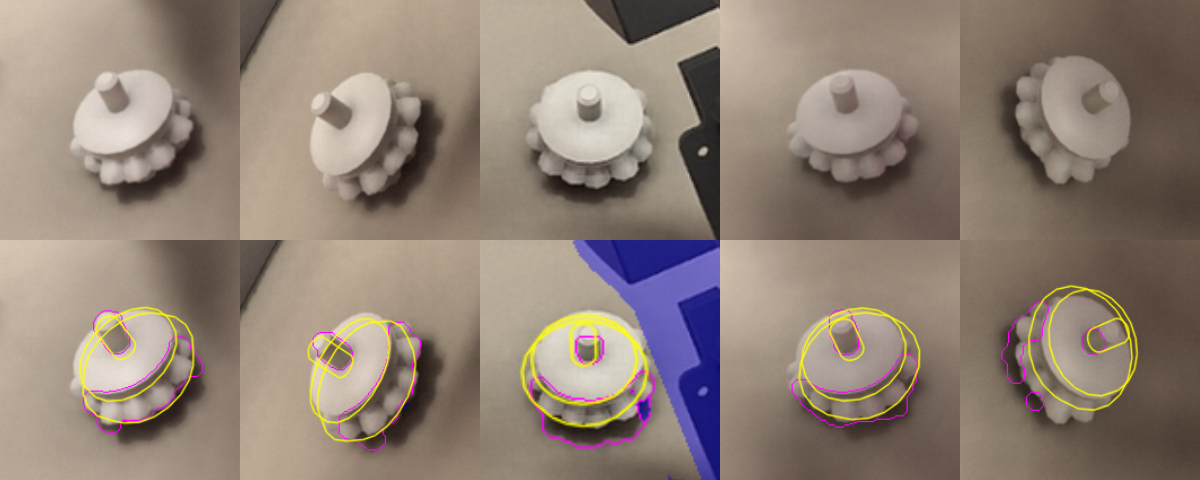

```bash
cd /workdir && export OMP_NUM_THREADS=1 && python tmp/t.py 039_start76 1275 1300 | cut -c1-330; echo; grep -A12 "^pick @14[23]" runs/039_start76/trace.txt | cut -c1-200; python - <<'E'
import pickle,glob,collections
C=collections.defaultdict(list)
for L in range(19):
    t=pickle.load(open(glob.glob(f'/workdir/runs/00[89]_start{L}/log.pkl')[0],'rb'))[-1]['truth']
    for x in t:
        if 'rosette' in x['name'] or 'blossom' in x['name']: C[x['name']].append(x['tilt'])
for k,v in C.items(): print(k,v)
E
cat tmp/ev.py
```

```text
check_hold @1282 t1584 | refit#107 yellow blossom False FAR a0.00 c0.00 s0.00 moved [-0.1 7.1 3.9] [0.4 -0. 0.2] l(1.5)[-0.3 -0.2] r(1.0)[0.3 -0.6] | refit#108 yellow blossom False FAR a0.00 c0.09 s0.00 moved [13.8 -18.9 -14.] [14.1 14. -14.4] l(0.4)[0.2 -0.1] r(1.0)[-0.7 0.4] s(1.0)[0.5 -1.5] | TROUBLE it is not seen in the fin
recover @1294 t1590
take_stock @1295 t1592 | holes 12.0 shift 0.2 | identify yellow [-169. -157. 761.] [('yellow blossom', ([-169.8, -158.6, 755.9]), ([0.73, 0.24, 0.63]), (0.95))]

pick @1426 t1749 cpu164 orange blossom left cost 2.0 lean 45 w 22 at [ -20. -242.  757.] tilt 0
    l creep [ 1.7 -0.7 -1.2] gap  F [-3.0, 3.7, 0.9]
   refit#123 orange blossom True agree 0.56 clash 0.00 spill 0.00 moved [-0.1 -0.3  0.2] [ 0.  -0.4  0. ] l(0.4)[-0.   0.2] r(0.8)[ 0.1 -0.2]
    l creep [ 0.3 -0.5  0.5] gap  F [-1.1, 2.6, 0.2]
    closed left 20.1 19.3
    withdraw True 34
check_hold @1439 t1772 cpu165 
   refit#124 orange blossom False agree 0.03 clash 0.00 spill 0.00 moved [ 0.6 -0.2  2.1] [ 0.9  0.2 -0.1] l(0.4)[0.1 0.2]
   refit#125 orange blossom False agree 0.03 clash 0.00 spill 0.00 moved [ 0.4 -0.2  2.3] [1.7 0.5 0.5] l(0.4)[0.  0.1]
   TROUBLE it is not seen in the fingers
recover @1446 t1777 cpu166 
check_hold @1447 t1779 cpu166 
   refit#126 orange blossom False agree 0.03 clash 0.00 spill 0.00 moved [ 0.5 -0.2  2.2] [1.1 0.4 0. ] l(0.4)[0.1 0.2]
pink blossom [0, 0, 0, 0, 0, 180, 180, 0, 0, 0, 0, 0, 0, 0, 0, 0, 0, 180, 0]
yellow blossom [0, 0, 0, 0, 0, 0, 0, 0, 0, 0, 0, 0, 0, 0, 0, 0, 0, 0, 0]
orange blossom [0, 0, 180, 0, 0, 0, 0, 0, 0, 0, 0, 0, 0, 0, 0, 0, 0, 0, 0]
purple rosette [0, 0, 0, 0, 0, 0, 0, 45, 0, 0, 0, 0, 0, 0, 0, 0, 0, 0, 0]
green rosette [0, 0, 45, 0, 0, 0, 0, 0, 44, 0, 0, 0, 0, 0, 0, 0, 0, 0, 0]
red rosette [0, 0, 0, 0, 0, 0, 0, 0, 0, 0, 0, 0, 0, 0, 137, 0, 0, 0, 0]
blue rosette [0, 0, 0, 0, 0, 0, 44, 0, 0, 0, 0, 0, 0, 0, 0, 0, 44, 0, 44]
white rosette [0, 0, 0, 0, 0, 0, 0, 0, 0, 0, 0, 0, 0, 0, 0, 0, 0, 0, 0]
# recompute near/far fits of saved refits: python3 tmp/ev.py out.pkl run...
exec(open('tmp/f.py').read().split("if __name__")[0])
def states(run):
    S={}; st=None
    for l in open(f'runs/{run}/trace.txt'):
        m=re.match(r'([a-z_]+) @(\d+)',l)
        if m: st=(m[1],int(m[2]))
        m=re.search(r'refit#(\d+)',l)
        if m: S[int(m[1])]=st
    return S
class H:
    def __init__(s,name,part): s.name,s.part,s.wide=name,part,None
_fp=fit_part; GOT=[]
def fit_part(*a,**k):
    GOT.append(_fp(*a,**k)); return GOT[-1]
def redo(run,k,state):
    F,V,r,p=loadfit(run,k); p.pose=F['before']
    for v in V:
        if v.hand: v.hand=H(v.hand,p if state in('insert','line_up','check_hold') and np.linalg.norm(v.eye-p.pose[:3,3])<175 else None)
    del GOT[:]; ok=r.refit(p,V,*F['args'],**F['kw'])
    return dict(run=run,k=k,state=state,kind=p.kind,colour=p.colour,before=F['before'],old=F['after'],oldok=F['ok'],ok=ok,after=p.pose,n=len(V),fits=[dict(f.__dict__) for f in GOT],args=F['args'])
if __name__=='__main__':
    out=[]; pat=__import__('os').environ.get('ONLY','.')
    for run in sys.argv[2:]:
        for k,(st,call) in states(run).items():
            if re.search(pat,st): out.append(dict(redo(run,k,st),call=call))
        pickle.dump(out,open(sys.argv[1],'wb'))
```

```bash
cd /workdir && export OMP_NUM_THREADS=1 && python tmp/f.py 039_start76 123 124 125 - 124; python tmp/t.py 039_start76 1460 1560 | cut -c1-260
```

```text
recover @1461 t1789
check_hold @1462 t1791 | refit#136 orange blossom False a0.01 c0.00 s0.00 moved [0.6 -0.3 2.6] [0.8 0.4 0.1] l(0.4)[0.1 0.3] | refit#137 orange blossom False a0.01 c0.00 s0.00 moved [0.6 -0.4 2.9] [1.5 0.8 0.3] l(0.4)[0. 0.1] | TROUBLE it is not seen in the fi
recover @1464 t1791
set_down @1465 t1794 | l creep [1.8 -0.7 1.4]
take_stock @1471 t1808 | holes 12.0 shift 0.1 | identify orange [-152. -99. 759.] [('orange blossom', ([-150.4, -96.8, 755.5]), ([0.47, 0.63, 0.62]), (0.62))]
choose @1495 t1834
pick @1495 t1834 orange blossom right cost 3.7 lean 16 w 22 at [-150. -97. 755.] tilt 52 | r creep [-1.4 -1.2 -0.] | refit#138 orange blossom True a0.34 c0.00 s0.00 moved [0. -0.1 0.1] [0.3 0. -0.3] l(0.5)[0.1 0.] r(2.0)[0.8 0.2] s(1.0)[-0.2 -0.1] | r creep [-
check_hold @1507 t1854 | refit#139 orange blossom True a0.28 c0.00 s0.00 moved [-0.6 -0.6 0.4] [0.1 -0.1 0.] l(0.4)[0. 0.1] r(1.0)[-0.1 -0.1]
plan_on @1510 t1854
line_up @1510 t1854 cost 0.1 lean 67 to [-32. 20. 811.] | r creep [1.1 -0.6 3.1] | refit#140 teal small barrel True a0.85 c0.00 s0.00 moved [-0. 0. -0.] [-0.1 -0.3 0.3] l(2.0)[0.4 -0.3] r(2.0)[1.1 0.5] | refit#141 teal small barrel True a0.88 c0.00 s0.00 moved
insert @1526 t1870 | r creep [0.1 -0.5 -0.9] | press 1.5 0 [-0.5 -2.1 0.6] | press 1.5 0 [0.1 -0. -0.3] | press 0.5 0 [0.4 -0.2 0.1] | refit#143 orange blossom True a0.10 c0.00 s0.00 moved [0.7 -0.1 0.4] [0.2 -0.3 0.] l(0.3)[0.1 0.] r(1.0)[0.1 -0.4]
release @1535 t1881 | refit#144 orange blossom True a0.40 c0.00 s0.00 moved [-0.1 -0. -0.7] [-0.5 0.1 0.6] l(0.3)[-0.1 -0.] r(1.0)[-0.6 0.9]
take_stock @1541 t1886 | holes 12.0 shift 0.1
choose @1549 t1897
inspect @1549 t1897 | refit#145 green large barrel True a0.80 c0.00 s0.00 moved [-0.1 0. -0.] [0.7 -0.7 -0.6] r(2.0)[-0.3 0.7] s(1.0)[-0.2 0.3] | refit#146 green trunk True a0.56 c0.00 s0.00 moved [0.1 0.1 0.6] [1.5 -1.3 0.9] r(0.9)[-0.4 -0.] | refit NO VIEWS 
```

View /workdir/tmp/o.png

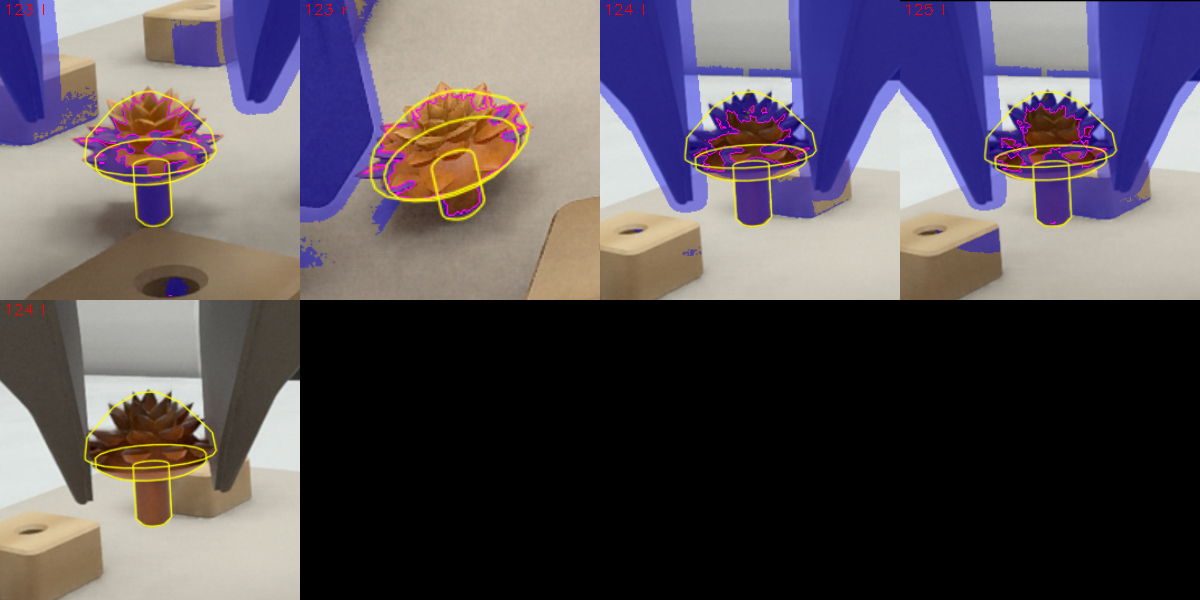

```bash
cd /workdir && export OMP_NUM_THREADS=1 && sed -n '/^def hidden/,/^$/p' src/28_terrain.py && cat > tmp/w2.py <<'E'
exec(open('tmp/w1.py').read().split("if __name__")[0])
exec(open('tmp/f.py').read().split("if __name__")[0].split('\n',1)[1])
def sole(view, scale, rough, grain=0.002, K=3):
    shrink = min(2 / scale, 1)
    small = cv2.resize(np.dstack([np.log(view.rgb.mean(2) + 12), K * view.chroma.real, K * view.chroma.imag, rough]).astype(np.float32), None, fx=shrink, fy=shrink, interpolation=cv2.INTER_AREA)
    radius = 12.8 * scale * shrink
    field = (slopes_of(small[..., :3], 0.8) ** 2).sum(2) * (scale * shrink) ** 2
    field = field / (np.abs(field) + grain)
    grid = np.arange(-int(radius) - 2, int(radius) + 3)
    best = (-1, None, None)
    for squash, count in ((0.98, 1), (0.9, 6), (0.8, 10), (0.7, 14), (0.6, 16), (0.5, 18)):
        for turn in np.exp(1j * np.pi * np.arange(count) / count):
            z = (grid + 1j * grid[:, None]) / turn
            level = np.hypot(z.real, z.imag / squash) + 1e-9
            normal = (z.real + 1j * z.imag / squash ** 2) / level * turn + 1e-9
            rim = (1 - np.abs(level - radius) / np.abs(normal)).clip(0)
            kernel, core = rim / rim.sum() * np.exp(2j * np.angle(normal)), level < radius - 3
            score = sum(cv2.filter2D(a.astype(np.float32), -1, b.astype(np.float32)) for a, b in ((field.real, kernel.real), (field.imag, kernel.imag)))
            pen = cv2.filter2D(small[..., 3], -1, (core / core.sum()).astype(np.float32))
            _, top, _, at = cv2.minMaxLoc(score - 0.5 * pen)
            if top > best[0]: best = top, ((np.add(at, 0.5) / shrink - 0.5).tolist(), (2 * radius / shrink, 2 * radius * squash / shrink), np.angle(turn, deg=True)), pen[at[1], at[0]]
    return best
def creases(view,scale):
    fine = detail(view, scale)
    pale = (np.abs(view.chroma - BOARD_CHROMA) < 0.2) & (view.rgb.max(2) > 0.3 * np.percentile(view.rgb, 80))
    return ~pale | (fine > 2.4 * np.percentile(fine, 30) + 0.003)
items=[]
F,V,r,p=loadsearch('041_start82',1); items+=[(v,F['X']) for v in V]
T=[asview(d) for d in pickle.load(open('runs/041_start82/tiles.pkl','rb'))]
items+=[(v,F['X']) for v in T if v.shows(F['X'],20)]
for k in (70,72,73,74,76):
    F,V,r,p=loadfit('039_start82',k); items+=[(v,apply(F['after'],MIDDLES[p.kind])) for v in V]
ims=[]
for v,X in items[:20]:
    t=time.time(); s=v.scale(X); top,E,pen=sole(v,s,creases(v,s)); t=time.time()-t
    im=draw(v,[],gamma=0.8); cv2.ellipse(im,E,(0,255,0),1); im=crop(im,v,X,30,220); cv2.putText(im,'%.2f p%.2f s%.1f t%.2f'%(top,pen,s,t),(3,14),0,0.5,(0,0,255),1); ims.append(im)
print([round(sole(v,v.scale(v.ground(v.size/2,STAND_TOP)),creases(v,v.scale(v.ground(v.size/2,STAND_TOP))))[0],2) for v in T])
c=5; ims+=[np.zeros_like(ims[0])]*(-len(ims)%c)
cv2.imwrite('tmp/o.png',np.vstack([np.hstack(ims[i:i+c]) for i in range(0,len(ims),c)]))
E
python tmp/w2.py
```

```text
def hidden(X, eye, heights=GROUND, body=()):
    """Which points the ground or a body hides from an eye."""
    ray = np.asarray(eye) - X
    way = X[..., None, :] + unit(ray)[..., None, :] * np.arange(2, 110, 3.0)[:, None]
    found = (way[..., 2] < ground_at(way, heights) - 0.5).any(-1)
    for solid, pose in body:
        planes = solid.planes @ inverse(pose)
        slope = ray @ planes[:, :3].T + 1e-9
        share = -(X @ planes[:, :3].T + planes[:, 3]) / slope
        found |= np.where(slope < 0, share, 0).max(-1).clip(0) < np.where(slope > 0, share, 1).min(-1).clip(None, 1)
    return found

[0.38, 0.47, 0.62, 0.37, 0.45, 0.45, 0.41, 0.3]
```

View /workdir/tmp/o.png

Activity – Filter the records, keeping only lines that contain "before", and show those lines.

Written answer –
    F,V,r,p=loadfit(run,k); p.pose=F['before']
    return dict(run=run,k=k,state=state,kind=p.kind,colour=p.colour,before=F['before'],old=F['after'],oldok=F['ok'],ok=ok,after=p.pose,n=len(V),fits=[dict(f.__dict__) for f in GOT],args=F['args'])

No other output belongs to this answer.